He busied his hooves adding more lavender, then sat on the floor where he was, still facing the drawer. Then, grimacing, he turned to face the bed.
“I don’t know what else to say. When was the last time I played with you? Months, I think? A year? I mean, you were my mom’s toy first, you must have known that someday…”
His voice trailed off, and he chuckled a little.
“What the heck, I’m explaining to my toy why I’ve outgrown him.” He shook his head. “Real mature, Shining.”
Then, shrugging, he went on, “Maybe this is helping me deal with stuff.
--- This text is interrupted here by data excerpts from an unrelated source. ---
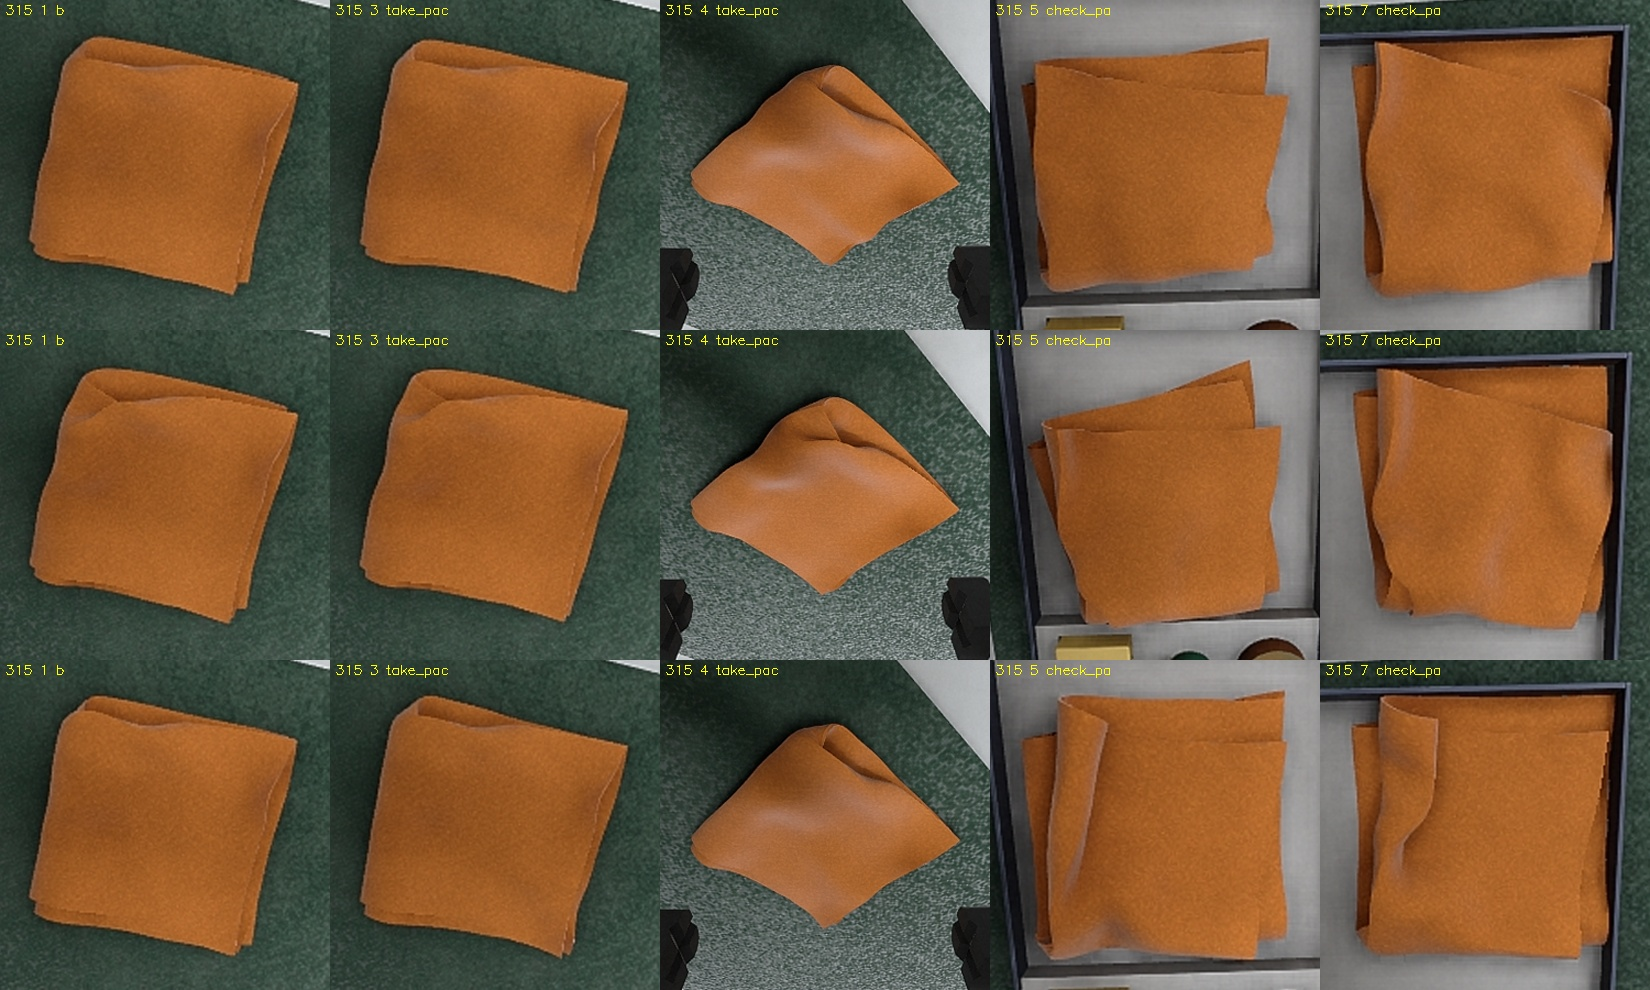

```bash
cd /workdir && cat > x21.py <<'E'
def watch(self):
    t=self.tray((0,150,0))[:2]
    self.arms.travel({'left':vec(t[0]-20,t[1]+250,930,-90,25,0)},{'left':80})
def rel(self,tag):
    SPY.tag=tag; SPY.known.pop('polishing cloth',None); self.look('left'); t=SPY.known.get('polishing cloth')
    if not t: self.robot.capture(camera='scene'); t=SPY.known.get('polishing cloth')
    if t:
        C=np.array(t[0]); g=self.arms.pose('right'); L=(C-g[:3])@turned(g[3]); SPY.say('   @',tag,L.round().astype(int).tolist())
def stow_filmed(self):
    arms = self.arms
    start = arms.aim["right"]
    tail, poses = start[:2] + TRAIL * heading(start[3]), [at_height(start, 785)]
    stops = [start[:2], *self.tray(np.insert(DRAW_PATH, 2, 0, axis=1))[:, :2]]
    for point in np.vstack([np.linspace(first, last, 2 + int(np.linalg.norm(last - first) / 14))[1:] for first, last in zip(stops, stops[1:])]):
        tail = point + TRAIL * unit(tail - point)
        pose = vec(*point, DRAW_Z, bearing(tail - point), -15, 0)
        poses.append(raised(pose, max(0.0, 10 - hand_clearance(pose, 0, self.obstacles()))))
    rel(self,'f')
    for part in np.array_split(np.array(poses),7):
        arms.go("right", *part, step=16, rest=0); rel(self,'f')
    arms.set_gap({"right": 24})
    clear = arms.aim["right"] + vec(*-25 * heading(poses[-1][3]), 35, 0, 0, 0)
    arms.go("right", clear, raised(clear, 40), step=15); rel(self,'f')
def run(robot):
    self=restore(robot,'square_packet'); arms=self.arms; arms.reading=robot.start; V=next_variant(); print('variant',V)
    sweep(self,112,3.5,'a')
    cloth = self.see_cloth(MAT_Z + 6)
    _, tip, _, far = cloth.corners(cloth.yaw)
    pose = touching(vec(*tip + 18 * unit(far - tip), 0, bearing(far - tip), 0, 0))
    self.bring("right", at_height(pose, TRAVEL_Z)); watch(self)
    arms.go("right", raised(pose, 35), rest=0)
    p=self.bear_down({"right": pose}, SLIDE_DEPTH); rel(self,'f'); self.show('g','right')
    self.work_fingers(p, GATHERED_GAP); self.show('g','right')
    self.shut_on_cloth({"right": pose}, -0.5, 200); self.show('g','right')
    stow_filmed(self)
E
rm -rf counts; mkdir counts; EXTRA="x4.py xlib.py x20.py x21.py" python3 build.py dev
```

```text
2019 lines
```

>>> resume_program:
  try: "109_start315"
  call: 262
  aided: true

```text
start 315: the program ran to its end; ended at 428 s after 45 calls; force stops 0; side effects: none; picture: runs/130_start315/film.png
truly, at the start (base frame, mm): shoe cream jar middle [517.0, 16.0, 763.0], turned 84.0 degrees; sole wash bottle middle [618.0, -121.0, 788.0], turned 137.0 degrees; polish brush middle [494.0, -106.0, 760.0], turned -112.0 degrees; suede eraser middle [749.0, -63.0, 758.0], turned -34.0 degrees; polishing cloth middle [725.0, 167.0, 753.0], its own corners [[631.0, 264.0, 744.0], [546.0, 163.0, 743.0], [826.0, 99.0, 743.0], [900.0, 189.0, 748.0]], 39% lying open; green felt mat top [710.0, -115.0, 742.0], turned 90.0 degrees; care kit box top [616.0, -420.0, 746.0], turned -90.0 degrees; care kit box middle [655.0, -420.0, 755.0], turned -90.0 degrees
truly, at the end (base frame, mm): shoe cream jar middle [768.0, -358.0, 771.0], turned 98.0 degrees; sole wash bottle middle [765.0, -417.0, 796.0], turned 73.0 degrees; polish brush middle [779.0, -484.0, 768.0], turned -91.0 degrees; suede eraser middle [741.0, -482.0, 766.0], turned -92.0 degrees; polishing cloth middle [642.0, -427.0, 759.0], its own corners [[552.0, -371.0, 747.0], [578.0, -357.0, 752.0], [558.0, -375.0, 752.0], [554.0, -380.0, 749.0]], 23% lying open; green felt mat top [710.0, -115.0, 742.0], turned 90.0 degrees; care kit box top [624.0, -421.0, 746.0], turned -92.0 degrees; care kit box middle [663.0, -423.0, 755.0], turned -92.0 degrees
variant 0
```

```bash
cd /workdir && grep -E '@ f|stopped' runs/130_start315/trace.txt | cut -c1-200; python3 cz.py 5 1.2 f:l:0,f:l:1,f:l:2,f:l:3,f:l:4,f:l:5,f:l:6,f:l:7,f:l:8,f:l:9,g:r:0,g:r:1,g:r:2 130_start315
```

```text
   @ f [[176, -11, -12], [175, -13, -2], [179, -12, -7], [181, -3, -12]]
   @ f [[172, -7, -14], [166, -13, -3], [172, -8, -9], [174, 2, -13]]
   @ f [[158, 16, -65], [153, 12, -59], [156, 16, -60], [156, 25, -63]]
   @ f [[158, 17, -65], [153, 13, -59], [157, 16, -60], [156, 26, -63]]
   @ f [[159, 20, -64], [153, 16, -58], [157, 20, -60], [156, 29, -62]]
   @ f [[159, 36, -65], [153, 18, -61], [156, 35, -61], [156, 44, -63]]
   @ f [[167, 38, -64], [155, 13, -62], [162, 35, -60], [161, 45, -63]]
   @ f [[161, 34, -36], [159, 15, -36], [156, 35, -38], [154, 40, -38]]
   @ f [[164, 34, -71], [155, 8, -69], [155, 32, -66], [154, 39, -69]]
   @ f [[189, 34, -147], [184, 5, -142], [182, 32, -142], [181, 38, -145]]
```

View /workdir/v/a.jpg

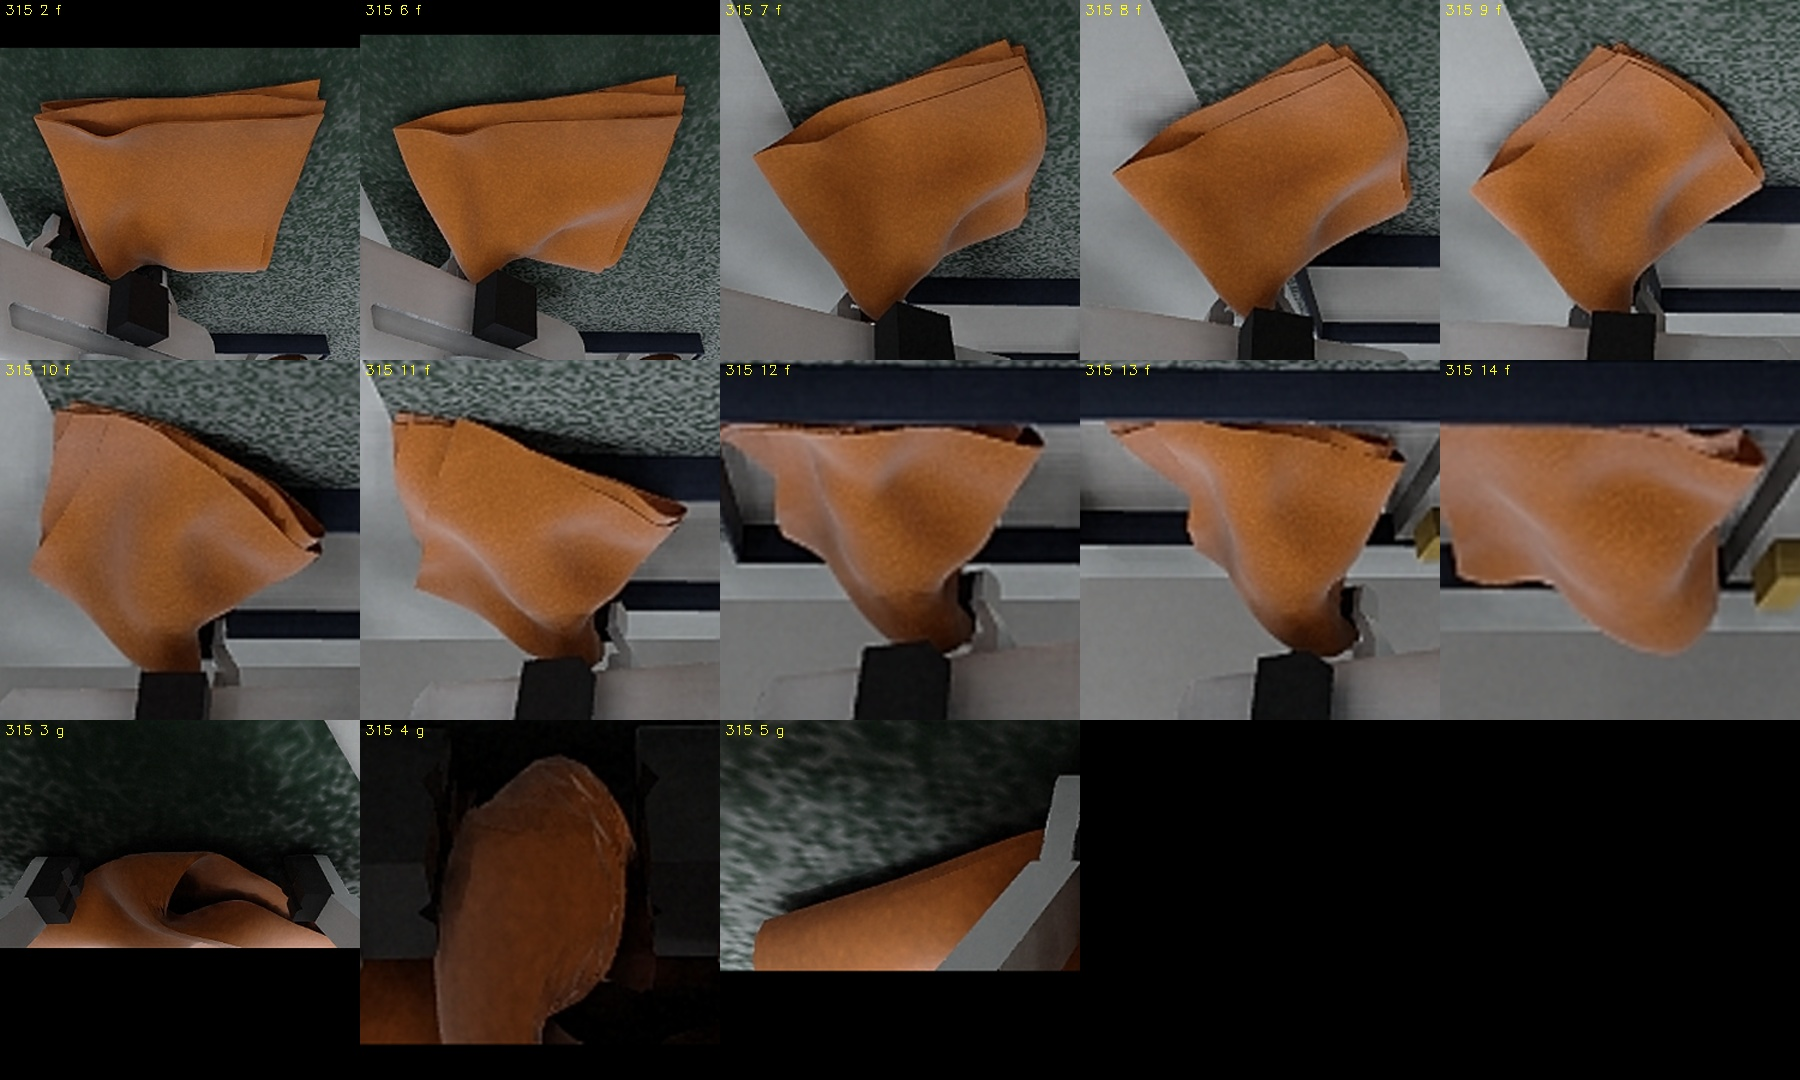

I dunno. I know I loved you growing up, and I’m glad mom gave you to me. I had a lot of fun playing with you, and just having you nearby always made me feel safe.
“But I’m older now. I’m not a grownup, exactly, but… I don’t need you anymore.”
He looked at the stuffed tiger on his bed, soft and worn.
“You know, it’s funny. Mom and Dad both checked for magic on you, and couldn’t find any. But you’ve never needed repairs, and you’ve always washed out fine. So I think you were made by somepony who really wanted you to last. Somepony skilled enough to hide their magic. And if that’s true, then there’s no telling how old you are.”
He contemplated his old toy for a moment, then added, “So, I guess that means you’ve heard all this before, huh?”
Slowly, guided by the uneven wrinkles on the bedsheets, the tiger fell over onto one side.
Shining Armor sighed.
“It feels weird saying this to a stuffed toy, but I am sorry,” he said. “Any toy can seem alive, but you were always, I dunno, more than that.
“I’d thought for a while I’d end up giving you to Twilight,” he went on with a rueful smile. “But I mean, come on. Even when she was a toddler, you know what she cuddled in her sleep? Books.”
Shining Armor walked over to the toy and gently picked it up in his teeth. A moment later, he was tenderly stowing the tiger in the drawer among the small blankets and sweet-smelling flowers.
“Dad always said that lavender was great for storing important things, so they’d be safe from bugs and stuff,” he said softly. “Plus, it smells nice.”
As he finished tucking the baby blanket around his old toy, he thought of the times he’d tucked his sister in, when she’d fallen asleep and had to be carried to bed. That was what the stuffed tiger looked like now, somehow. Not like an outgrown toy in storage, but a tiny creature that was sleeping.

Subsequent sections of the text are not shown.